Laura Crump Anderson is an Equestrian Fitness Specialist at InForm Fitness Leesburg. She is certified as a personal trainer by the American College of Sports Medicine and specializes in working with riders of all ages and disciplines. She is EN's fitness columnist and returns this week with a new exercise for event riders.
To be successful in eventing you must be able to navigate a dressage test with accuracy and precision, breathe and jump around a quick but demanding show jumping course, and withstand the endurance component as well as the technicality of cross country. So why is it that, unlike in many other sports, most equestrians do not cross train?
What do I mean by cross training? I mean exercise outside of the saddle to improve overall performance in the tack, not just at shows, but also in training rides. Exercise is essential for the athletes performing at the top level of this sport but it is just as important for those looking to become a better rider. If you are not looking to improve, I would ask why are you still riding?
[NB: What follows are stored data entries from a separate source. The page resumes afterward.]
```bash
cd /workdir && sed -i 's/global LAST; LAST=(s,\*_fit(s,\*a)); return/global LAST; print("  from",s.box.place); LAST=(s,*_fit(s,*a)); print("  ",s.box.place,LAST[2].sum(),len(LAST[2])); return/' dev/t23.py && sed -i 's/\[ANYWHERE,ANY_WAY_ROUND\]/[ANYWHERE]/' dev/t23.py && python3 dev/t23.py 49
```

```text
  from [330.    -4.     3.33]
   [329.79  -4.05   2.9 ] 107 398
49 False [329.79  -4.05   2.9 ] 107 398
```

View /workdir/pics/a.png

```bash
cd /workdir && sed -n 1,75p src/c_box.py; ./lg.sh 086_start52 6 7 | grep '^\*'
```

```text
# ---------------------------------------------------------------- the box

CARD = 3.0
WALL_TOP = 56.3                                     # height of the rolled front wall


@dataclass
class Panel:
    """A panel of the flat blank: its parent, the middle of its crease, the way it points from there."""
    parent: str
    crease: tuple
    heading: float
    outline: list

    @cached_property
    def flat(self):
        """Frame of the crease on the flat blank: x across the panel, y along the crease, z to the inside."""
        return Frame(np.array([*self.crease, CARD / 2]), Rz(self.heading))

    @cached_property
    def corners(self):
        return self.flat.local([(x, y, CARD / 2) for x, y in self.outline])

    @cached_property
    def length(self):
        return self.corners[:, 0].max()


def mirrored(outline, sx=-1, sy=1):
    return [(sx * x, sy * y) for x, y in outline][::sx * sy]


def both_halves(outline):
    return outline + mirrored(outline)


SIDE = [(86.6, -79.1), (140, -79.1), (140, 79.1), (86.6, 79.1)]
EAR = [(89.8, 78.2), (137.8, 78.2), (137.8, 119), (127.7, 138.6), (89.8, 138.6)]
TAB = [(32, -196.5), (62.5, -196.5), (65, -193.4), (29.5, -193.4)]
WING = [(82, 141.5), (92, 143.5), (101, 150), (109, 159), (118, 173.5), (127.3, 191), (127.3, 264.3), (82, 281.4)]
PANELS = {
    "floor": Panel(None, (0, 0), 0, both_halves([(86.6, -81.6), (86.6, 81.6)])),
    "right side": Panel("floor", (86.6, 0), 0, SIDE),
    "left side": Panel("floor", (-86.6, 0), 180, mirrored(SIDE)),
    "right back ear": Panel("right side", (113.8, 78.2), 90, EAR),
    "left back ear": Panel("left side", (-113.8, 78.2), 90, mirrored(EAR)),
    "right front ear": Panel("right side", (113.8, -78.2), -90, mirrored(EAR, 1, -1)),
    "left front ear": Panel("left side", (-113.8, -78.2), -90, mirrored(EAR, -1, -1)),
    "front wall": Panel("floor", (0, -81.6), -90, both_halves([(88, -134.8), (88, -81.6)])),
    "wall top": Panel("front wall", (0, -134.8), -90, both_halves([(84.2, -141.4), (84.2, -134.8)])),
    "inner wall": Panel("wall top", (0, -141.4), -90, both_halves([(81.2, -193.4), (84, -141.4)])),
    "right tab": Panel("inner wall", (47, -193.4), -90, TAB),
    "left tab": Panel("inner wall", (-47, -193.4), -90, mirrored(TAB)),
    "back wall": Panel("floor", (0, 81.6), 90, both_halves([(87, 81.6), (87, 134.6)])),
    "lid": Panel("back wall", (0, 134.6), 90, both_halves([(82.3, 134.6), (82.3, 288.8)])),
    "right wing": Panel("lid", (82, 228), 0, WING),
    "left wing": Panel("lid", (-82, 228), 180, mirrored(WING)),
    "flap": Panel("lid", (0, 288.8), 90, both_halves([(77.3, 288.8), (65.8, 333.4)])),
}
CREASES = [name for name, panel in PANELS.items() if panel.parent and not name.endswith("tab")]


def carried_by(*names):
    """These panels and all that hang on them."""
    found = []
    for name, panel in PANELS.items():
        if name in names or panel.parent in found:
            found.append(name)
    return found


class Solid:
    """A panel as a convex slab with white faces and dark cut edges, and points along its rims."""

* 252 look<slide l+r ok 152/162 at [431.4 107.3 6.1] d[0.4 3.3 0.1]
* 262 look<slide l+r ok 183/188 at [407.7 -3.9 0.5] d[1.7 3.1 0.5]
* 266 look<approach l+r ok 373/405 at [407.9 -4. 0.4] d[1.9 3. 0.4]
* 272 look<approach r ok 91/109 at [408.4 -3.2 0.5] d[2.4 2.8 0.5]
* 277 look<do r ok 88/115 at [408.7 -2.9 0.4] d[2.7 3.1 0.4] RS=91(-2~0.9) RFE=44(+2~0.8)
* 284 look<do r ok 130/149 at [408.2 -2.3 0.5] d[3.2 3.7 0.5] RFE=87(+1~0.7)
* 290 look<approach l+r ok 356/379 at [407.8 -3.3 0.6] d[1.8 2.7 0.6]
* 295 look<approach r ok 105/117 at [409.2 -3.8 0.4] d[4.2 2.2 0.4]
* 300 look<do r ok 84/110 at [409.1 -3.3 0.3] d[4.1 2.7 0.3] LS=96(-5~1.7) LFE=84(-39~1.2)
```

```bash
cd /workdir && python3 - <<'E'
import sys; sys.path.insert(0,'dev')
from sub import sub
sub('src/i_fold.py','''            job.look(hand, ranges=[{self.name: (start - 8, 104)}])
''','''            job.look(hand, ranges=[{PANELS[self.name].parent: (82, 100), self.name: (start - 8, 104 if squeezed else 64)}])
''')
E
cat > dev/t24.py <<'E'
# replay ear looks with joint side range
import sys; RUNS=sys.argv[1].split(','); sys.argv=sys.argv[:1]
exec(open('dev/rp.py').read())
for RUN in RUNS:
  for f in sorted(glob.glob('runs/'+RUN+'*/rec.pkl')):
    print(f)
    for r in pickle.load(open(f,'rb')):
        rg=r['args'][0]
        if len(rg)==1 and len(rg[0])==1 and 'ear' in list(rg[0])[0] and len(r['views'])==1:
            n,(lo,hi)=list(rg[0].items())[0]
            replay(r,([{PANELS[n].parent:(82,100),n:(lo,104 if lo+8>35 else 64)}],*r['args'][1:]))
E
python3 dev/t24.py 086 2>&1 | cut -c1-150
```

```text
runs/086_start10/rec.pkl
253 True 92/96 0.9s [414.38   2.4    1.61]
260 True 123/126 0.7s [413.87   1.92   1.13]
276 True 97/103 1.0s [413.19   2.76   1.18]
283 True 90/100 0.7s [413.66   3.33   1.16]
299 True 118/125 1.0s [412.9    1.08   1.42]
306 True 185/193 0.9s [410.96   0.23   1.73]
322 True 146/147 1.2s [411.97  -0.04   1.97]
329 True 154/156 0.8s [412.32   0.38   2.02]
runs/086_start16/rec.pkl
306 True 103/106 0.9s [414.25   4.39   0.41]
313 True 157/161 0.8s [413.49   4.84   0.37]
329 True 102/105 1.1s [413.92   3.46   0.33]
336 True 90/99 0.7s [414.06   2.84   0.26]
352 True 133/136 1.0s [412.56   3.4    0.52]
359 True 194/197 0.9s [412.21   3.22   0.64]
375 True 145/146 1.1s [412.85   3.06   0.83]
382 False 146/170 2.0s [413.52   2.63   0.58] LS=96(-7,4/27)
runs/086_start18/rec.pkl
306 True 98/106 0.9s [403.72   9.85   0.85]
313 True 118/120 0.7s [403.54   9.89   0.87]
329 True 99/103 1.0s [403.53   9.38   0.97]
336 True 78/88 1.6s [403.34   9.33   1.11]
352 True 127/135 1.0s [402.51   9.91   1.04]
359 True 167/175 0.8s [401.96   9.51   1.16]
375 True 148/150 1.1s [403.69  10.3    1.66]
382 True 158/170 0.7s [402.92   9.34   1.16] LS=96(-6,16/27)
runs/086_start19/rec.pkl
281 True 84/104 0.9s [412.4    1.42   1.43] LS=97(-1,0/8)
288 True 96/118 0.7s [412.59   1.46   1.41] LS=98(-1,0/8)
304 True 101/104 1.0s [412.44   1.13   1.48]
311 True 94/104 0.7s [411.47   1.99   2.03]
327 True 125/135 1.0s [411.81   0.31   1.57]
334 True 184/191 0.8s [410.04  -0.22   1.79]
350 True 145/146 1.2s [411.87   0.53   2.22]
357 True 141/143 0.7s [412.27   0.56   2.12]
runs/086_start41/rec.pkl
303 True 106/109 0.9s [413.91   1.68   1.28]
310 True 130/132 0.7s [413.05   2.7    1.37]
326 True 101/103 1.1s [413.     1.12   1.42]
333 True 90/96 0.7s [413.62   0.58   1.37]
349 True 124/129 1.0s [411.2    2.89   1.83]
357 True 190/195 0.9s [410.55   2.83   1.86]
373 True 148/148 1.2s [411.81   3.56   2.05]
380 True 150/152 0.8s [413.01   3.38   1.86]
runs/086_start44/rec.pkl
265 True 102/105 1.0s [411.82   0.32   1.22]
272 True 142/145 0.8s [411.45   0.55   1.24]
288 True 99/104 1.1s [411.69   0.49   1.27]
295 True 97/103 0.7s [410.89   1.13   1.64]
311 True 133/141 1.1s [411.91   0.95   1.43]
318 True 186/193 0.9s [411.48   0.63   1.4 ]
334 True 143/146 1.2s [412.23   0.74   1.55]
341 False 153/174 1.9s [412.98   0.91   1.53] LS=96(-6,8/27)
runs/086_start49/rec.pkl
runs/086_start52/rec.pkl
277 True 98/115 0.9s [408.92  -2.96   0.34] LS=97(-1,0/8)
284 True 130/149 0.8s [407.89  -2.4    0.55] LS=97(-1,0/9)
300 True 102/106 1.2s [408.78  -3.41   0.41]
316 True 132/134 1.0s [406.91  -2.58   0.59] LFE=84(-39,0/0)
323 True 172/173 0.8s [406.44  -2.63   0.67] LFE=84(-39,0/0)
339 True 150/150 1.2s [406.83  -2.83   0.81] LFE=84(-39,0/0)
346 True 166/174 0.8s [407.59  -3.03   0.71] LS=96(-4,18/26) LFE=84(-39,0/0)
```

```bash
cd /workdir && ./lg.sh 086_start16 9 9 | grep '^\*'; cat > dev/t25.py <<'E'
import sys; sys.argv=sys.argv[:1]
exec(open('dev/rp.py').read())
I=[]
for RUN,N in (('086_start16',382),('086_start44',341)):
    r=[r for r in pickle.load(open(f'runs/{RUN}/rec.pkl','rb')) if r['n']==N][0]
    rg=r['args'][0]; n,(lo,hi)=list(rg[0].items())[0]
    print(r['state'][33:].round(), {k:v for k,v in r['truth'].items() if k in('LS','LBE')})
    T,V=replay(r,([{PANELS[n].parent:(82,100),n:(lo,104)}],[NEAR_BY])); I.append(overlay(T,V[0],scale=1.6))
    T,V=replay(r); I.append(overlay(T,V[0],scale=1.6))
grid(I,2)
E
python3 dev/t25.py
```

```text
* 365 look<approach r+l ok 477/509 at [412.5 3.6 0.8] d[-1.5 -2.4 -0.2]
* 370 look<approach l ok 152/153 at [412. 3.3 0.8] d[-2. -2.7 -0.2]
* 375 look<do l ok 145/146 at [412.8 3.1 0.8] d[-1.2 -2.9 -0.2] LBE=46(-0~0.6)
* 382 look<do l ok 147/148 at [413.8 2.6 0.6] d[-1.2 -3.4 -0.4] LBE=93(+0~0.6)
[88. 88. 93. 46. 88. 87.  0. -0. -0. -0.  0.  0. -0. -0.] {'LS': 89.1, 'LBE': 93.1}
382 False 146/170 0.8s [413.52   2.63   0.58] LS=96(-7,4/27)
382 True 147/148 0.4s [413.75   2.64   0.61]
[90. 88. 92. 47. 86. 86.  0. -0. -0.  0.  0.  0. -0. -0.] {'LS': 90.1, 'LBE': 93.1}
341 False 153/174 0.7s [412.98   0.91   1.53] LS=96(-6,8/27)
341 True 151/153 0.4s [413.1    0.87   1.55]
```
I will be the first person to admit that the best way to get better at riding is with time spent in tack. There is no substitute for sitting on a real live horse and riding as many different horses as possible. This will train your body to respond to the specific needs of each horse. It requires a lot of skill, as well as, fitness for a rider to look like they are barely doing anything at all.
However, times are changing and you will notice that more professionals are addressing their strength, flexibility and endurance outside of the tack to improve their ability to be effective when it matters while riding a horse.
Every Day is Pay Day
A few weeks back I had the privilege to audit a clinic with Olympic dressage rider Lars Petersen. He said something that stuck with me: “In riding, every day is pay day. You get paid for how you rode the day before.”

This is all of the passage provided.